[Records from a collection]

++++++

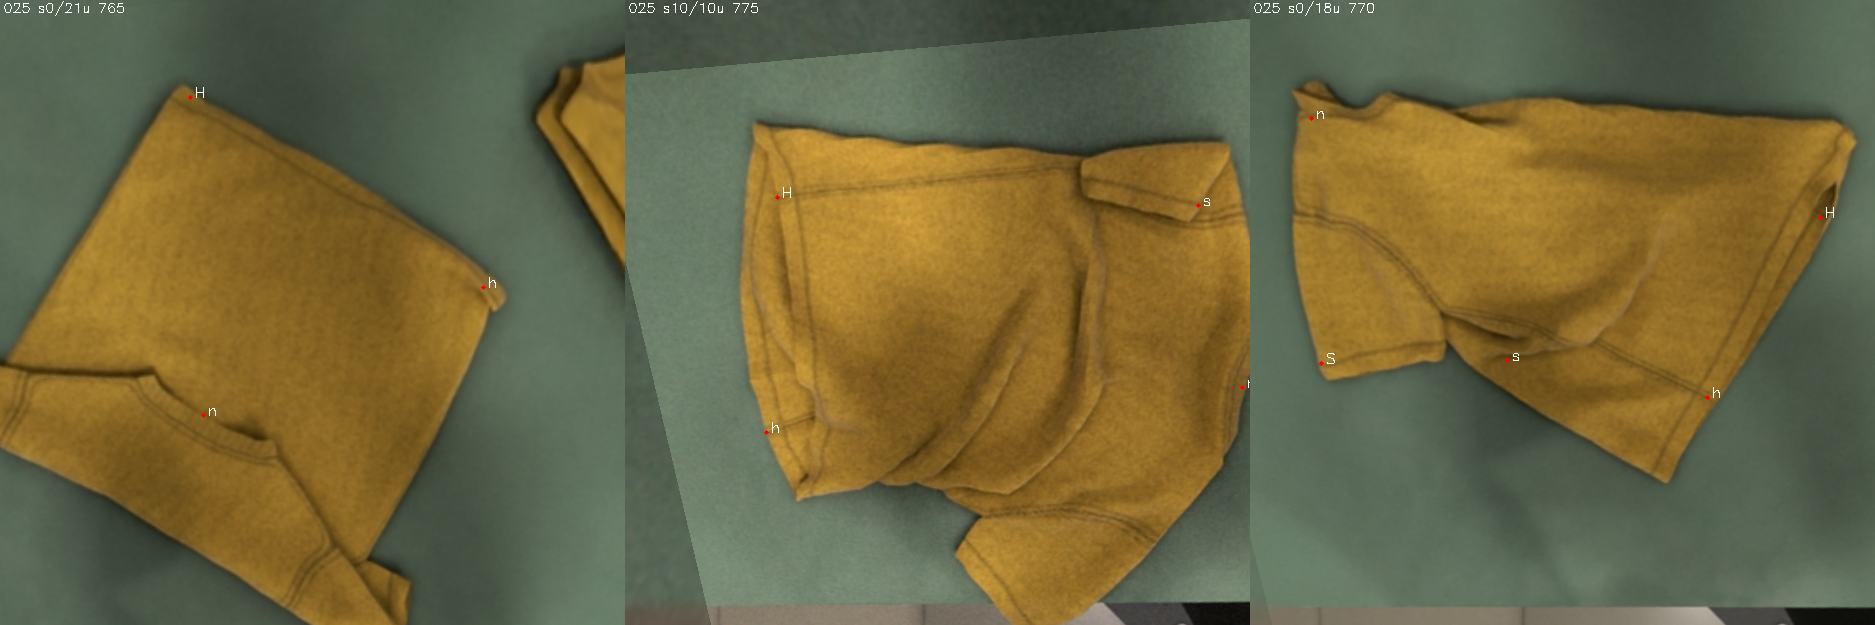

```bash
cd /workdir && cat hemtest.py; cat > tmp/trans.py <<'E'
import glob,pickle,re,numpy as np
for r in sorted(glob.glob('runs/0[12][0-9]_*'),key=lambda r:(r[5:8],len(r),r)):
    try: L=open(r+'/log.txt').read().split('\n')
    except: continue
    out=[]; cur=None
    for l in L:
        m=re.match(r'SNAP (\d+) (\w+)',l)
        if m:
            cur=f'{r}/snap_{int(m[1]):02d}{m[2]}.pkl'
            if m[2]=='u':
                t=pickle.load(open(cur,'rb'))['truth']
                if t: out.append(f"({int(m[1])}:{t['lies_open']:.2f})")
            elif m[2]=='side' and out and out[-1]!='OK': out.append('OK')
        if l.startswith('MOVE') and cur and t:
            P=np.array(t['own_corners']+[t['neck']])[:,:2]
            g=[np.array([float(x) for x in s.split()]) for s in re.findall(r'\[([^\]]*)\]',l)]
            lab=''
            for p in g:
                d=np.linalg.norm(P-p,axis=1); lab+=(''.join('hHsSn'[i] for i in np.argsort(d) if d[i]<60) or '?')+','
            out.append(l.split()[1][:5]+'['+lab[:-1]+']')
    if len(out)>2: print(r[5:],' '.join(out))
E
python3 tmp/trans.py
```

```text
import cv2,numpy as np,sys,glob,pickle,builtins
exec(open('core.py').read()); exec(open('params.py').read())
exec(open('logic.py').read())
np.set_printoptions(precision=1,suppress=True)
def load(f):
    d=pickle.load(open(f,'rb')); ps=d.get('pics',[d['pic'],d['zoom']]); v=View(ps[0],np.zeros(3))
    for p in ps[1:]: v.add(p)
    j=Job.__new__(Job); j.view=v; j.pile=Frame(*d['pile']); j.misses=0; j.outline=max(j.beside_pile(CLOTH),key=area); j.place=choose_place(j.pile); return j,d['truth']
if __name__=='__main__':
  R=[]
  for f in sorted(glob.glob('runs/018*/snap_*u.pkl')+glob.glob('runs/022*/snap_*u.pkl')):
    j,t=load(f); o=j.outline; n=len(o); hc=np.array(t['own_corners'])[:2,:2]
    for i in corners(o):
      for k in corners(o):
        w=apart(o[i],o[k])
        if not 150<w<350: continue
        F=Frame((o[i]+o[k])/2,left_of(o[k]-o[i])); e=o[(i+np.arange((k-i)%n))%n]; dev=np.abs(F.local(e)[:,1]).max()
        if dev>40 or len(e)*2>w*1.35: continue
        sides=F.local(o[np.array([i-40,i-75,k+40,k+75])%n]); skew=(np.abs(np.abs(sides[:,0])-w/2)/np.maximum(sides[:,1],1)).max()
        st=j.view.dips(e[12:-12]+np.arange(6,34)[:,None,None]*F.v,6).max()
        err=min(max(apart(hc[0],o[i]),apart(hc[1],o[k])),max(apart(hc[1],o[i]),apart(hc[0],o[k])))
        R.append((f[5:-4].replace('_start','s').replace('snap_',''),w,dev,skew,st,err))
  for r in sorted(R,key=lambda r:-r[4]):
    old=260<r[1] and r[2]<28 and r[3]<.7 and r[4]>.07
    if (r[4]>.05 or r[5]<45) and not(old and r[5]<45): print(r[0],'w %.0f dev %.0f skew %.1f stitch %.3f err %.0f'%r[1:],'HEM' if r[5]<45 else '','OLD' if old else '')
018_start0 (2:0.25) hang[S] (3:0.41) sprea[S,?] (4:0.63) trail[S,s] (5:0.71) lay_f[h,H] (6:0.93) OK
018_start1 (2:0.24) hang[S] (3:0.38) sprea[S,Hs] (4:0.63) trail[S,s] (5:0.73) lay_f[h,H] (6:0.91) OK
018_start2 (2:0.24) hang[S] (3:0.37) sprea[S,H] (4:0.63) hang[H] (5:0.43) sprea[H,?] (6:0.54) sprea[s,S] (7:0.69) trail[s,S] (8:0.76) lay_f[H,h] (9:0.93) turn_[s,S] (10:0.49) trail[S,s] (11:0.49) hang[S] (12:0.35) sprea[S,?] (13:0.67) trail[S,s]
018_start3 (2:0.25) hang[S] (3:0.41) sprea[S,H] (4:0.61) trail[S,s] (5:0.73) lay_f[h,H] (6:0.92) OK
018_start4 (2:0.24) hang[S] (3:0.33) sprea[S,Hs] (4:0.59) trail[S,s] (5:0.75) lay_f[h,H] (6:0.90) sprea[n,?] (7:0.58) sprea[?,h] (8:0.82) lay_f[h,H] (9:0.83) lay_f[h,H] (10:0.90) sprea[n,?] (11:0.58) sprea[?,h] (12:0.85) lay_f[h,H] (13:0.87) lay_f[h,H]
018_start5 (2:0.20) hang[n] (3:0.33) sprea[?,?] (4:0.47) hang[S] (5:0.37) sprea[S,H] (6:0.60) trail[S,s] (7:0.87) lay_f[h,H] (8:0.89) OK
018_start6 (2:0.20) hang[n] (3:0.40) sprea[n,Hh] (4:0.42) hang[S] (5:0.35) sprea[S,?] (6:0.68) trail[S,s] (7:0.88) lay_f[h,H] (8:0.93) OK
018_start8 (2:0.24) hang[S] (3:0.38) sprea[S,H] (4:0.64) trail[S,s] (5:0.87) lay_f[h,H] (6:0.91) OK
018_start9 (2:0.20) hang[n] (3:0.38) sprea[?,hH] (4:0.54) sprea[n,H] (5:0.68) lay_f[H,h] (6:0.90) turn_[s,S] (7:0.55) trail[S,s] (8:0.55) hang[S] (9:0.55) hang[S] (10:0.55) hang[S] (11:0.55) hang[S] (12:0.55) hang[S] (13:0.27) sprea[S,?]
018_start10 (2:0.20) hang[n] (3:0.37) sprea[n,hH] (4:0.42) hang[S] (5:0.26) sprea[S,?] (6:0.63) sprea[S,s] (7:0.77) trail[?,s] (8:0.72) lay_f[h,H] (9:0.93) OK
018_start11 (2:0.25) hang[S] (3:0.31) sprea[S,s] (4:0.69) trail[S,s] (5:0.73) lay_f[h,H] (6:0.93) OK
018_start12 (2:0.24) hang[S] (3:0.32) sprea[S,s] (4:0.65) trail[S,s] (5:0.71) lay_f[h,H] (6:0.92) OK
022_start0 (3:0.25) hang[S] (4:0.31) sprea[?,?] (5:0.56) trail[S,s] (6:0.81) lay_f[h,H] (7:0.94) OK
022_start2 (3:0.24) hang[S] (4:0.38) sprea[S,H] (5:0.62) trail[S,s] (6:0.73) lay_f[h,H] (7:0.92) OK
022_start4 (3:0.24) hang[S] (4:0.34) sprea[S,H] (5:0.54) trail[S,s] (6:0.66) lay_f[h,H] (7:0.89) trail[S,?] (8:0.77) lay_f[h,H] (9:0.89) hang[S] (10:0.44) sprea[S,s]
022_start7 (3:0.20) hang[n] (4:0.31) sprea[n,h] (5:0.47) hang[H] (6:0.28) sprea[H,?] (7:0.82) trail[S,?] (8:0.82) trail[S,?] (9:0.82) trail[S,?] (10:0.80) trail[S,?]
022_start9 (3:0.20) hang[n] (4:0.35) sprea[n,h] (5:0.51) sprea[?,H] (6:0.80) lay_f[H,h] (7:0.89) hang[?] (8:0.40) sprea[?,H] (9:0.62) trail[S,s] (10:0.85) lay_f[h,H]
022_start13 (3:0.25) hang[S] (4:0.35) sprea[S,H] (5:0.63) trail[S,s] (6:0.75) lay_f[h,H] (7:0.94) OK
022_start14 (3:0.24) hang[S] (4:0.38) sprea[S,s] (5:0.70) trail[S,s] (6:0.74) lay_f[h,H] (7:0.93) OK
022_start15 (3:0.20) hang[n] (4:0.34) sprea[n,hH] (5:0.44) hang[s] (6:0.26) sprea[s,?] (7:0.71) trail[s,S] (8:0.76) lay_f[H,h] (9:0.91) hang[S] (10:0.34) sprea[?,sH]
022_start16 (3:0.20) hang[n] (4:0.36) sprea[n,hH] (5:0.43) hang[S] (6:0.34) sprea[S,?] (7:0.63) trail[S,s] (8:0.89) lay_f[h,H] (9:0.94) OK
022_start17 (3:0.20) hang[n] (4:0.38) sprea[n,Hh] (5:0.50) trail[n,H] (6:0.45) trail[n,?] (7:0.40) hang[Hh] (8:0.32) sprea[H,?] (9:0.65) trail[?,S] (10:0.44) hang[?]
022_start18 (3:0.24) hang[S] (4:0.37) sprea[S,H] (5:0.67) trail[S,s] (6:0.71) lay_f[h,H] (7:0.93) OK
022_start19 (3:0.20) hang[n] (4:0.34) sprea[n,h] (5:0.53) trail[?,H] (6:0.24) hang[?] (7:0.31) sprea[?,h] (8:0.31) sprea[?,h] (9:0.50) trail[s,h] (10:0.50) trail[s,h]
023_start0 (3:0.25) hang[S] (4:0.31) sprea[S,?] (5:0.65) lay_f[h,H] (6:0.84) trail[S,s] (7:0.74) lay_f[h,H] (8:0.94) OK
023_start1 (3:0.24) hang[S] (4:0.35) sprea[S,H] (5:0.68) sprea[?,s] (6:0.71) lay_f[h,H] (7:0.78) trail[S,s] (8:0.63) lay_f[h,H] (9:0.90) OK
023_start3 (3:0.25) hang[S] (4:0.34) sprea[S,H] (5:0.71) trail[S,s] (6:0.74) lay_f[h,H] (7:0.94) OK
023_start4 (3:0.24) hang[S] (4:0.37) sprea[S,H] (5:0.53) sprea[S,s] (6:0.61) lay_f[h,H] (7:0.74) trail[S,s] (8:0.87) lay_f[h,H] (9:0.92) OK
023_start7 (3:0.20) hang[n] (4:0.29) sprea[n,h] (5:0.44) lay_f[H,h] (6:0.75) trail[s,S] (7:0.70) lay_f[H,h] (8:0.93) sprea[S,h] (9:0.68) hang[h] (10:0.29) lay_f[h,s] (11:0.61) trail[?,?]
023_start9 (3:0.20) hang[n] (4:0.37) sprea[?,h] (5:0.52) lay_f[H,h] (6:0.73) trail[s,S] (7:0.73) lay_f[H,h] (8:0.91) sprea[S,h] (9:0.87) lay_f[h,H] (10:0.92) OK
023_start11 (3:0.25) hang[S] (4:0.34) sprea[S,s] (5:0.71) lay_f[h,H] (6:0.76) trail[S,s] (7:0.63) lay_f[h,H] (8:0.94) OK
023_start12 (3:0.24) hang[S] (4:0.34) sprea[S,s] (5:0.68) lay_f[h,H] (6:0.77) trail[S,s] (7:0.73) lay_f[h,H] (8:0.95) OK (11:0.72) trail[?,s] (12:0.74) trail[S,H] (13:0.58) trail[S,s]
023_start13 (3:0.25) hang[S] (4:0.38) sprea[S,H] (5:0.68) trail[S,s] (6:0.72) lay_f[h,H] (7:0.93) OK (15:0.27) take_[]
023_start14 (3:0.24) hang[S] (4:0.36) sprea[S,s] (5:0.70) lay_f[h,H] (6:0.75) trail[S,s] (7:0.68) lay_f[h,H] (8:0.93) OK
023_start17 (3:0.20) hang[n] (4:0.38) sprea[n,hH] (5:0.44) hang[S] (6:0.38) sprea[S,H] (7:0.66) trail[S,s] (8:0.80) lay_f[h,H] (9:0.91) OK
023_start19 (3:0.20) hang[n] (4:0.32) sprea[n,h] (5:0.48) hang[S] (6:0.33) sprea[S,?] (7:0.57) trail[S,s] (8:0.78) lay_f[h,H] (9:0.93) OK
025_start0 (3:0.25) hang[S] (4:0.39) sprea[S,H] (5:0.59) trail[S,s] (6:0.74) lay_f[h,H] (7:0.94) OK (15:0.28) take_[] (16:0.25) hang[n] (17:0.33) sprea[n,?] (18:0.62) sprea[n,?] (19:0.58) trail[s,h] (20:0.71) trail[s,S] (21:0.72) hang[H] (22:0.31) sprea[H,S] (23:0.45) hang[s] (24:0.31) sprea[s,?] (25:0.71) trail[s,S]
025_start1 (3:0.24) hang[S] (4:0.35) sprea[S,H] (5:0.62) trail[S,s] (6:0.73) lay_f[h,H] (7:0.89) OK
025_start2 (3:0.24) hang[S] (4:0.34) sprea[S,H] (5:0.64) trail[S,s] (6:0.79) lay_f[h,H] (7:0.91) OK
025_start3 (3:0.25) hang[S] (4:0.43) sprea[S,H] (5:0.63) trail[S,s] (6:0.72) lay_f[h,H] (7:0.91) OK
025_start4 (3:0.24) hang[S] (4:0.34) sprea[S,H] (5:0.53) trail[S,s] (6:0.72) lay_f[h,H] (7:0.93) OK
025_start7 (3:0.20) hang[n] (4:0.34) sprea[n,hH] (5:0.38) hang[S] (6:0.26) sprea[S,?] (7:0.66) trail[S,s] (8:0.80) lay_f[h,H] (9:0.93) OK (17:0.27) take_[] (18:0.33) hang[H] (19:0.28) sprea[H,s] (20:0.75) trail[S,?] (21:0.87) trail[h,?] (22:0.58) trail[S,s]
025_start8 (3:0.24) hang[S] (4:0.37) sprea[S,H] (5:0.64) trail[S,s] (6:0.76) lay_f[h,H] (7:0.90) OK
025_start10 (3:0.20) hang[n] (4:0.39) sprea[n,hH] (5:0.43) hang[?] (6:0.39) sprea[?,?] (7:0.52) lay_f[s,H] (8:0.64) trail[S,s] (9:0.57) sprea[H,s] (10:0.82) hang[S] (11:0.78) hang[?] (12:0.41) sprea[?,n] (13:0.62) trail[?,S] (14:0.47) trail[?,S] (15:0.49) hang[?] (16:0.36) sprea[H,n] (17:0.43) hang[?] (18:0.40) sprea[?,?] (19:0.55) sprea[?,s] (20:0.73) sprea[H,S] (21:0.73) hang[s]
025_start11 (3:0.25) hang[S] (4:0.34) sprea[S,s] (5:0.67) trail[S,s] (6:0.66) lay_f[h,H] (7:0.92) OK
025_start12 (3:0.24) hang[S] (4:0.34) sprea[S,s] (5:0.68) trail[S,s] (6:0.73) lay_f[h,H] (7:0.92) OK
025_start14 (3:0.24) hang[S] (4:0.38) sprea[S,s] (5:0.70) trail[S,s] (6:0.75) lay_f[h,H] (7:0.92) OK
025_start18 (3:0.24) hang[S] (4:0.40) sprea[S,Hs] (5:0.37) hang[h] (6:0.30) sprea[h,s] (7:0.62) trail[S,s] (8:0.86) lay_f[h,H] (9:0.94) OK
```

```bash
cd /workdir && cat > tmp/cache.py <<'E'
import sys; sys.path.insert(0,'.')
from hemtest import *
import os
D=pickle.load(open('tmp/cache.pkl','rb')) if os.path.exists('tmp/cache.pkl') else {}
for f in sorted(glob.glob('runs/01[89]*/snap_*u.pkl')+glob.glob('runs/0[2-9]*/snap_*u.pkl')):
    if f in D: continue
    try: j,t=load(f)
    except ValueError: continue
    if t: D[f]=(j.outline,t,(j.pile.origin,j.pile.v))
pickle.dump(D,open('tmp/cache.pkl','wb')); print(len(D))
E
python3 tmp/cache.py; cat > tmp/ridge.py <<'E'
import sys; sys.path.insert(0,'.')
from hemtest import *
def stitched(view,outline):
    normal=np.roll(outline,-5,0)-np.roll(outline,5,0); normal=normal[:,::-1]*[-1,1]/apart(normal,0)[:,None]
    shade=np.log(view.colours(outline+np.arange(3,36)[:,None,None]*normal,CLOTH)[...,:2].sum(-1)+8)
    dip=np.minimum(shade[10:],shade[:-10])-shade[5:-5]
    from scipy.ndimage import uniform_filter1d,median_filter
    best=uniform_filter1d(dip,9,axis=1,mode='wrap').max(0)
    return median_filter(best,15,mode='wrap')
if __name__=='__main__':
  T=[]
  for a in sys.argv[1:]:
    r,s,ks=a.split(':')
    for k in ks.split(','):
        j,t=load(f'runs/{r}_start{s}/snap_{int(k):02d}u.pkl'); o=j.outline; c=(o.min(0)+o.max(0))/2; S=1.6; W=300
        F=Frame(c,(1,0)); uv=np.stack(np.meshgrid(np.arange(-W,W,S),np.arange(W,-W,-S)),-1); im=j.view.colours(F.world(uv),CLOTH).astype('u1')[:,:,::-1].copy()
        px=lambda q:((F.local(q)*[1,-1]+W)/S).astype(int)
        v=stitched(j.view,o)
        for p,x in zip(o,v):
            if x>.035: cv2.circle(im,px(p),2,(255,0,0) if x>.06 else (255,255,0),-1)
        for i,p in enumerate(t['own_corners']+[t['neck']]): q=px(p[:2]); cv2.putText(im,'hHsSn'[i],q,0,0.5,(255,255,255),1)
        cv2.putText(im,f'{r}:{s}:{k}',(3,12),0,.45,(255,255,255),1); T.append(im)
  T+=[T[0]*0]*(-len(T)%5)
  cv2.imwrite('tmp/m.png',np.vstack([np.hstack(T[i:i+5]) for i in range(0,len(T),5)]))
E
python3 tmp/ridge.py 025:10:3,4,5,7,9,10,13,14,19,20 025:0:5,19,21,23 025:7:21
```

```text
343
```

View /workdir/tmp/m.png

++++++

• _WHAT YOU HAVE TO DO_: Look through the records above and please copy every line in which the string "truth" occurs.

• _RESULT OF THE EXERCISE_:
                t=pickle.load(open(cur,'rb'))['truth']
    j=Job.__new__(Job); j.view=v; j.pile=Frame(*d['pile']); j.misses=0; j.outline=max(j.beside_pile(CLOTH),key=area); j.place=choose_place(j.pile); return j,d['truth']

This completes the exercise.